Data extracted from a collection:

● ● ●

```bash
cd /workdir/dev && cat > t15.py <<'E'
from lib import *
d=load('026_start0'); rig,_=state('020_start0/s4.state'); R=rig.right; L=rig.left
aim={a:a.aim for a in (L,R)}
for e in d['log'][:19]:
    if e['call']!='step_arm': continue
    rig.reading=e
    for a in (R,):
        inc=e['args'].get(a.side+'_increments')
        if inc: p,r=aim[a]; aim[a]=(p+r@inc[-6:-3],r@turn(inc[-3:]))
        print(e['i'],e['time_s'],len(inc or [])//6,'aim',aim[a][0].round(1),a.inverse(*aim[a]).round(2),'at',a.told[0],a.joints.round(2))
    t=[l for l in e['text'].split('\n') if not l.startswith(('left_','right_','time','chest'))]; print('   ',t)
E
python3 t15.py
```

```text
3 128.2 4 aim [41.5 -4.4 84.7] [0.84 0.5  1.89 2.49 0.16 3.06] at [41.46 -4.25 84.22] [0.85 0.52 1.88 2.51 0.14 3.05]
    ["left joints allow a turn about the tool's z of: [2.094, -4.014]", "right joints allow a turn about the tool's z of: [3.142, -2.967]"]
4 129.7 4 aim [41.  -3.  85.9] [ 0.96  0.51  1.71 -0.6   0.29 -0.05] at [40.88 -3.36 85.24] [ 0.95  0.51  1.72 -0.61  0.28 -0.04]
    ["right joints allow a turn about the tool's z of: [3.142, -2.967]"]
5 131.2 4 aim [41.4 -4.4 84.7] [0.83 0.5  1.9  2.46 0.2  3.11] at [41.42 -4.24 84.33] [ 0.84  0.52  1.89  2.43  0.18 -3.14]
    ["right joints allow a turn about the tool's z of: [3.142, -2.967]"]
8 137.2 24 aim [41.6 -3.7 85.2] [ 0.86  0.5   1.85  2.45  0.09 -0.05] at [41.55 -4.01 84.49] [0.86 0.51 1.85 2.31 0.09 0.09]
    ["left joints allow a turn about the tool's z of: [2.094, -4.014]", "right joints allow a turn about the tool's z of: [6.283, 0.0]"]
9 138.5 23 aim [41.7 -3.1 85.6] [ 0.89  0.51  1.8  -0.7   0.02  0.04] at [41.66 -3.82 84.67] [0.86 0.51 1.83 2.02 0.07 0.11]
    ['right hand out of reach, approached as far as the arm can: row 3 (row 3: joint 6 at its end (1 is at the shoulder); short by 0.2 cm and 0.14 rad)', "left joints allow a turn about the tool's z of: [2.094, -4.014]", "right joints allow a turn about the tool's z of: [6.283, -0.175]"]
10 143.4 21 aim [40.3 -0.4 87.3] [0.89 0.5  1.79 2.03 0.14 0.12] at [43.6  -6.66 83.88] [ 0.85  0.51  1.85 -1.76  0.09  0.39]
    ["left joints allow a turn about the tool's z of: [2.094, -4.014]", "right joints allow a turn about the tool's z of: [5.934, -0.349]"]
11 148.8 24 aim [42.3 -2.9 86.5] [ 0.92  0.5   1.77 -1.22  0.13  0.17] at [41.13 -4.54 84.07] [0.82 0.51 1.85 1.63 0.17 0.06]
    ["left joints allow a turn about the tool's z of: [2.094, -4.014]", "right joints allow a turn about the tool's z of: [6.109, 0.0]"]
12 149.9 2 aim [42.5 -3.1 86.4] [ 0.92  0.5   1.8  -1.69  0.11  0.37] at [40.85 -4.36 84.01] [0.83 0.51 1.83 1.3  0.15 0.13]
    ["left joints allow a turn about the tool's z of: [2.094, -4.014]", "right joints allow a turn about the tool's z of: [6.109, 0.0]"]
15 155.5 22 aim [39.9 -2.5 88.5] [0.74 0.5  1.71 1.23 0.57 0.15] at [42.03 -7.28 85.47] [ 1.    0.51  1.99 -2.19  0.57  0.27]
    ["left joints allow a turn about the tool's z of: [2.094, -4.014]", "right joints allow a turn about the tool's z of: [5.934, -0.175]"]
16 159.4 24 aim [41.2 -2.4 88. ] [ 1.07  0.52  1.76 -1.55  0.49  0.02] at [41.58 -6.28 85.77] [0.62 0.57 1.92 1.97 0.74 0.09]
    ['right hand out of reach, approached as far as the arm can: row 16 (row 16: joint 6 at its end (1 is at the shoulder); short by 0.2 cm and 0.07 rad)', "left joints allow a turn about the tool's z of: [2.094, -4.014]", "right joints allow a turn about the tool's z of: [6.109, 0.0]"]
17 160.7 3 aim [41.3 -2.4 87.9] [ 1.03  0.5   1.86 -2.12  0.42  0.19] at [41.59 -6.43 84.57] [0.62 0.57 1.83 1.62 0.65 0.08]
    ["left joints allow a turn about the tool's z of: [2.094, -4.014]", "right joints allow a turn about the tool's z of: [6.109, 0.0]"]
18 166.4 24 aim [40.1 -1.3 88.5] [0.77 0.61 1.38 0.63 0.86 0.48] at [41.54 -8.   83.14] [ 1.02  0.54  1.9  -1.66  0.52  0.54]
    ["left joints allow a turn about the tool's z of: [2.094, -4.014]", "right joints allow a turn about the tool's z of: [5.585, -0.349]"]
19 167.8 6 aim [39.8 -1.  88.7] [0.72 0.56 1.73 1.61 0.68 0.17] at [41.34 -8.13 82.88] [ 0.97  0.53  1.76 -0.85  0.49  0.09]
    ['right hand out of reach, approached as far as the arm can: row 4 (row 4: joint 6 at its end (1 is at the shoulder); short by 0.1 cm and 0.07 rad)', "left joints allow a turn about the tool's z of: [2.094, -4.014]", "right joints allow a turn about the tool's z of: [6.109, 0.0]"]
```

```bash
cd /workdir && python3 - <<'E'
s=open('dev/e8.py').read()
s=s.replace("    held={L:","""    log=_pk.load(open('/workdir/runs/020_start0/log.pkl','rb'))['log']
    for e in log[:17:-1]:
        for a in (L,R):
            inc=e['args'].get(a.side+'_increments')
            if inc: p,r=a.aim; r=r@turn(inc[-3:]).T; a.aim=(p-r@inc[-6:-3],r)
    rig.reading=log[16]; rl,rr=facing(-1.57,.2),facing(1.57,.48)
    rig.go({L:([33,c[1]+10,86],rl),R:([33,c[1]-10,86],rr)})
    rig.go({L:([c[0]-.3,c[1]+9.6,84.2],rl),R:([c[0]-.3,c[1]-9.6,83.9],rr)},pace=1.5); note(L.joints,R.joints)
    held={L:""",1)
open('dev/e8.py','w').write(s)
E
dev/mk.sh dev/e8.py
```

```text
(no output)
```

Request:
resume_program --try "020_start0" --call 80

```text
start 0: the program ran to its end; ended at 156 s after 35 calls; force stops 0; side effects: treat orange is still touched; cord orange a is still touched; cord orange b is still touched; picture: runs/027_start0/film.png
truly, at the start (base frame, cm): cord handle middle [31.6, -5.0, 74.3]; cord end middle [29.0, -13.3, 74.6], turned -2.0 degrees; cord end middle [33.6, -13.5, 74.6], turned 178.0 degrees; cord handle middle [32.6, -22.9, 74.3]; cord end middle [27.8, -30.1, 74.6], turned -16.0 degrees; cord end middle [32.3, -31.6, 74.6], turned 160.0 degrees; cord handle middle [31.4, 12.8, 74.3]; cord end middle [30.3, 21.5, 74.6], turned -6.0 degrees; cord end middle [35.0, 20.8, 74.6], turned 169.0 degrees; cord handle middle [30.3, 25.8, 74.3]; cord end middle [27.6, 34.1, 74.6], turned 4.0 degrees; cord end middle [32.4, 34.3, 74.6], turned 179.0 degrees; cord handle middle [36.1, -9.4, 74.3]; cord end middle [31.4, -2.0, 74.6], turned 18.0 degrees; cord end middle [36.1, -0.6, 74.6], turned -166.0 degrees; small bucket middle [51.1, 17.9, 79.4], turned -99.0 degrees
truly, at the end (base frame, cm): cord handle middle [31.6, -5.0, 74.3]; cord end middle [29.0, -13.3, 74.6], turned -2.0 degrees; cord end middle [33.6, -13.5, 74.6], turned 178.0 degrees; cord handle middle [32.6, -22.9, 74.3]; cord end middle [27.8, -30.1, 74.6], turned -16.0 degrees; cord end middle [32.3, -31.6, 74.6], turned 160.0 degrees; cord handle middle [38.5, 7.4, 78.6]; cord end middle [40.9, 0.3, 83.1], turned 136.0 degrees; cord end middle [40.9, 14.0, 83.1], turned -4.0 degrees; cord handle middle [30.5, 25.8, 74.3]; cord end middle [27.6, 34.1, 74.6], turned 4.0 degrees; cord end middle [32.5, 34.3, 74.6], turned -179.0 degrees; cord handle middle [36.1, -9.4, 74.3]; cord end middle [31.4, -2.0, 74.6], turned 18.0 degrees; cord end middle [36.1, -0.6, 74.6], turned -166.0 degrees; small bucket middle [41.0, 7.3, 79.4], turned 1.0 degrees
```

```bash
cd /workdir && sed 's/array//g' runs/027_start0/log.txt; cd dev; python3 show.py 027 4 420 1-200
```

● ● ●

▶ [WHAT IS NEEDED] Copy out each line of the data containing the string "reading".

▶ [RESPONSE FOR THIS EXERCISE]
    rig.reading=e
    rig.reading=log[16]; rl,rr=facing(-1.57,.2),facing(1.57,.48)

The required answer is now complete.